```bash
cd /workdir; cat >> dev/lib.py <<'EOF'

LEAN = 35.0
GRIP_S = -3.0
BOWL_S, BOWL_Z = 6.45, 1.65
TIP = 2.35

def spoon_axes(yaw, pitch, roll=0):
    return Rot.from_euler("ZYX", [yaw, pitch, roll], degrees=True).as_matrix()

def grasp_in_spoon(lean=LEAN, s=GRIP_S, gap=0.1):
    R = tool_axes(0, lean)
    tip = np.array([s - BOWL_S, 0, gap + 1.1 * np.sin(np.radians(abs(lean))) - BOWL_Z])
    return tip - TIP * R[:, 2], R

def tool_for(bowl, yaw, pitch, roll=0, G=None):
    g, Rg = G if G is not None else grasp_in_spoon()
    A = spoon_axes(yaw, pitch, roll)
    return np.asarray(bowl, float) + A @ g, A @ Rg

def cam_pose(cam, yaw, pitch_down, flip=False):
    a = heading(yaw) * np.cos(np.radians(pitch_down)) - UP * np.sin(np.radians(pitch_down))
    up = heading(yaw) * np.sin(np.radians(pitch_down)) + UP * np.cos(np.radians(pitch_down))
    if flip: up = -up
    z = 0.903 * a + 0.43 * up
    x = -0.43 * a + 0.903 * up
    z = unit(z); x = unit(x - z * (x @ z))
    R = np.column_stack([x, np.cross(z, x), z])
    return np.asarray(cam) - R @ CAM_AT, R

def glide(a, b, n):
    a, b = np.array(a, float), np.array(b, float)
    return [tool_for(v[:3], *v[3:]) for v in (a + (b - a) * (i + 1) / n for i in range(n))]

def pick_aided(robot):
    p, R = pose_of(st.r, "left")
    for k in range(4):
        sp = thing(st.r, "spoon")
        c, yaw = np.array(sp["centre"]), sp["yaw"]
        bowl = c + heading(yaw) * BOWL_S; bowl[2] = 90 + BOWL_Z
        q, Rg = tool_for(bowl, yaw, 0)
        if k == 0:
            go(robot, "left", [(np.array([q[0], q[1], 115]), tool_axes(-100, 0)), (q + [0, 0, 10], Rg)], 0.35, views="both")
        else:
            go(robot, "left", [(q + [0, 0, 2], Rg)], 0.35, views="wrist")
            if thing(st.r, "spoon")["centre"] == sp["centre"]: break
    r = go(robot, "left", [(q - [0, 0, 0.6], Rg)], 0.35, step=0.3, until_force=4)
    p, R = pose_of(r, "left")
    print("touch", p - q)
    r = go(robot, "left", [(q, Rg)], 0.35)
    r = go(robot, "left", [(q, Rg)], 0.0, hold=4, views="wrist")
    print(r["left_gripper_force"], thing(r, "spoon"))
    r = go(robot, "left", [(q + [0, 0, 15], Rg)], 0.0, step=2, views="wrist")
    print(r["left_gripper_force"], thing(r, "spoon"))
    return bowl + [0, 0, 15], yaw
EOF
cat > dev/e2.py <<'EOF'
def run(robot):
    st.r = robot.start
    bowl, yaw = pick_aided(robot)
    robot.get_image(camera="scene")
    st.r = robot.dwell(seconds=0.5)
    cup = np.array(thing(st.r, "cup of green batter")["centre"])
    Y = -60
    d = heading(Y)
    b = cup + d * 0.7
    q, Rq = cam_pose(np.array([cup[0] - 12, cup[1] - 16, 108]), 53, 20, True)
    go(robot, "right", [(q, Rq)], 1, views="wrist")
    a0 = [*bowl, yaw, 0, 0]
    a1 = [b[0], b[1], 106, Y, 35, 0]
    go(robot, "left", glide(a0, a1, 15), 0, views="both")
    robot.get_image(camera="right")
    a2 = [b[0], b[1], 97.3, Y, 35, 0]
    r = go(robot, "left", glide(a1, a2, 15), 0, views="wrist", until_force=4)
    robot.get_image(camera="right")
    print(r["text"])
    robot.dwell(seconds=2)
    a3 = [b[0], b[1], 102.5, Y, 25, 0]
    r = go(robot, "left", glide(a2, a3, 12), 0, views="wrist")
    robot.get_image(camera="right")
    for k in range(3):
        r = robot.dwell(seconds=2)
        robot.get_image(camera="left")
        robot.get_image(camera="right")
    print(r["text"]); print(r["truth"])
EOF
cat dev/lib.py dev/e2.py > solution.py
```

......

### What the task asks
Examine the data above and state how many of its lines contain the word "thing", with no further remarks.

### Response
5